Our German Undergraduate Program offers a wide selection of courses covering German-speaking culture from the Middle Ages to the present. The department provides classes in German and English on language, literature, film & media, philosophy, and history.
Our students gain fluency as well as cultural competency in the German language; read major works by renowned authors such as Kafka, Freud, and Nietzsche; learn about Medieval society, German Romanticism, Weimar cinema, the Nazi past, and multicultural Germany; and explore a variety of topics including Medieval epics, Storm and Stress poetry, Gothic novels, modern mass culture, critical theory, modernity and migration.

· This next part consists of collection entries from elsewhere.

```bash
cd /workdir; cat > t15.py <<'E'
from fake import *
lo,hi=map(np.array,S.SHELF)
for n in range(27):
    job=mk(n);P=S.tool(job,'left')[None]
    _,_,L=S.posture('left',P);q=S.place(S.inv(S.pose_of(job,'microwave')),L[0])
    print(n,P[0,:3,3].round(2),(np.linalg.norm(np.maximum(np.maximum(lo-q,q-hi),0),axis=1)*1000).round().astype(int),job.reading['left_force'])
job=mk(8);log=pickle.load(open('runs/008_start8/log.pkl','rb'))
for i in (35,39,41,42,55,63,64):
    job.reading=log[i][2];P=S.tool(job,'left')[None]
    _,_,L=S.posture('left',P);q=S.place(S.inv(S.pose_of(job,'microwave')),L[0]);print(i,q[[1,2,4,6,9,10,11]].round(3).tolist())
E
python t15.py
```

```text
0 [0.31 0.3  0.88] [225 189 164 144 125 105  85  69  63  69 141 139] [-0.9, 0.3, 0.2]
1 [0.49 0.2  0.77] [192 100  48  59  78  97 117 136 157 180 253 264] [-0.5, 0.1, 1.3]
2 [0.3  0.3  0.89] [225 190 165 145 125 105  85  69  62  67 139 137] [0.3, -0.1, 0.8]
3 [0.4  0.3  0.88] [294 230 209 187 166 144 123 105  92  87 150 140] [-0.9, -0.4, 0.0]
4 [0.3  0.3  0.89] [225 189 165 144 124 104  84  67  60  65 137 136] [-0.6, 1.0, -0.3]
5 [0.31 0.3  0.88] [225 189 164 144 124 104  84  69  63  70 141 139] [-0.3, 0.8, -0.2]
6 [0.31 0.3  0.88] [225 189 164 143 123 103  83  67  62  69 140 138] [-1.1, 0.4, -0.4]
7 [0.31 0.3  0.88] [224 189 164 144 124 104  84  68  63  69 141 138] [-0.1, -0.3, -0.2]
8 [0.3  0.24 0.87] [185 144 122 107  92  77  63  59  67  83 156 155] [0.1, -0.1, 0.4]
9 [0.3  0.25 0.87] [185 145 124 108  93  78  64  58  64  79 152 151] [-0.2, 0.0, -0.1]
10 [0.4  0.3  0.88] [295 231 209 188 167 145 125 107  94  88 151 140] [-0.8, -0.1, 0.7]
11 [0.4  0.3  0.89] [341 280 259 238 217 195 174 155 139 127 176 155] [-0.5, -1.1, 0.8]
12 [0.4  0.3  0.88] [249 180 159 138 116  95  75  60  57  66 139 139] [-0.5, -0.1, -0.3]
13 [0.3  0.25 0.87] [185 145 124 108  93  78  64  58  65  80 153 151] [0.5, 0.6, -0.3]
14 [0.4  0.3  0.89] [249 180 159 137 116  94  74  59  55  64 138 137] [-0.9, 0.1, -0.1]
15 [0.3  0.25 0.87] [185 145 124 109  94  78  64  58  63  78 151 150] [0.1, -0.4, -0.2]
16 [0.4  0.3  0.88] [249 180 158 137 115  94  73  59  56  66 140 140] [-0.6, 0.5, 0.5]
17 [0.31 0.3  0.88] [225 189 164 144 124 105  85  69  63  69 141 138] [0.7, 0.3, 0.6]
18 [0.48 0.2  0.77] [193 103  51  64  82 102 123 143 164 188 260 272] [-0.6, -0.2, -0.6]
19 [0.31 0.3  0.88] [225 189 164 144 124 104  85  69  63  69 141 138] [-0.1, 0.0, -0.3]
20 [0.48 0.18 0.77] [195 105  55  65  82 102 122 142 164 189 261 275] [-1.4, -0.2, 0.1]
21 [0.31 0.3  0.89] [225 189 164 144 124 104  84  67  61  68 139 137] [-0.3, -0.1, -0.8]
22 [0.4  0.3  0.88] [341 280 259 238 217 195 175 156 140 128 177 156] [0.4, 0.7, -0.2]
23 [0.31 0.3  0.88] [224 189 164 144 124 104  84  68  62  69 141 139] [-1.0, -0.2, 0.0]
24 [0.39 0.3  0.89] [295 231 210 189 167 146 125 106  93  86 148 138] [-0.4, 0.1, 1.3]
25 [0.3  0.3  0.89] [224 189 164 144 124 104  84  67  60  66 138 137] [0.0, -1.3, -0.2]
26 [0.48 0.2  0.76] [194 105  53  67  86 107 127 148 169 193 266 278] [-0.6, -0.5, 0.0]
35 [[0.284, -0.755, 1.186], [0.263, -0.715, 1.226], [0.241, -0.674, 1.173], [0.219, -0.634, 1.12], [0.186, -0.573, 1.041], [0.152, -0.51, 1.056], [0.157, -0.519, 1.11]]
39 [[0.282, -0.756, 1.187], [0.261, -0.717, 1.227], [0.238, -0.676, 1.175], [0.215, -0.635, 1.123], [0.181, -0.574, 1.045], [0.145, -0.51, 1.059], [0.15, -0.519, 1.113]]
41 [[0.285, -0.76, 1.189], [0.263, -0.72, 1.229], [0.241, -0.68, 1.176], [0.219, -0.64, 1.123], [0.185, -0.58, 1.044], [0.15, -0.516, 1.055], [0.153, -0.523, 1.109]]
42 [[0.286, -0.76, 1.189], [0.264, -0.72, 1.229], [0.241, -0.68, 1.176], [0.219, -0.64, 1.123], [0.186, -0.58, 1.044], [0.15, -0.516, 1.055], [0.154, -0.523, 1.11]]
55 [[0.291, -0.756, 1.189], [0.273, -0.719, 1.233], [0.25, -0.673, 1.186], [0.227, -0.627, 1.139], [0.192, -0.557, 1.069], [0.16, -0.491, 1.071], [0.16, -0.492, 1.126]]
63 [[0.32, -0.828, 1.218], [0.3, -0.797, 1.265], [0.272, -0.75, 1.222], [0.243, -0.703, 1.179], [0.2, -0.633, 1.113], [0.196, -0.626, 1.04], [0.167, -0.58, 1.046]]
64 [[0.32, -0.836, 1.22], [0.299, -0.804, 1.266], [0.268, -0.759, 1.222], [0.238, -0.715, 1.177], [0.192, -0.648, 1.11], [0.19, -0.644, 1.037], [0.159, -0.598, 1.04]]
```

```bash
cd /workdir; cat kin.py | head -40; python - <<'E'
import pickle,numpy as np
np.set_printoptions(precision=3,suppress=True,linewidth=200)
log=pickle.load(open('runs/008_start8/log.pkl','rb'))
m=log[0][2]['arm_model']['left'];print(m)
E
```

In keeping with the department’s overall mission of providing a solid liberal arts education, German language courses at Berkeley go beyond the teaching of grammar and vocabulary. Learning a foreign language involves learning new forms of expression that are also new ways of thinking. Central goals for the study of German language at Berkeley include the acquisition of communicative competencies, tools for interpretation, and critical awareness of both students’ own native culture(s) and “things foreign.”
Our students have ample opportunities to immerse themselves in the language by attending departmental events such as the weekly Kaffeeklatsch, Stammtisch, or Film Club, and to study abroad.
Our program encourages students to achieve their individual goals, whether those include pursuing a minor, major, or double major. The German Undergraduate Program provides students with the language fluency, cultural knowledge, academic experience, and analytical skills necessary to attend graduate school, to enter the job market, and to be global citizens who are culturally aware and critical thinkers.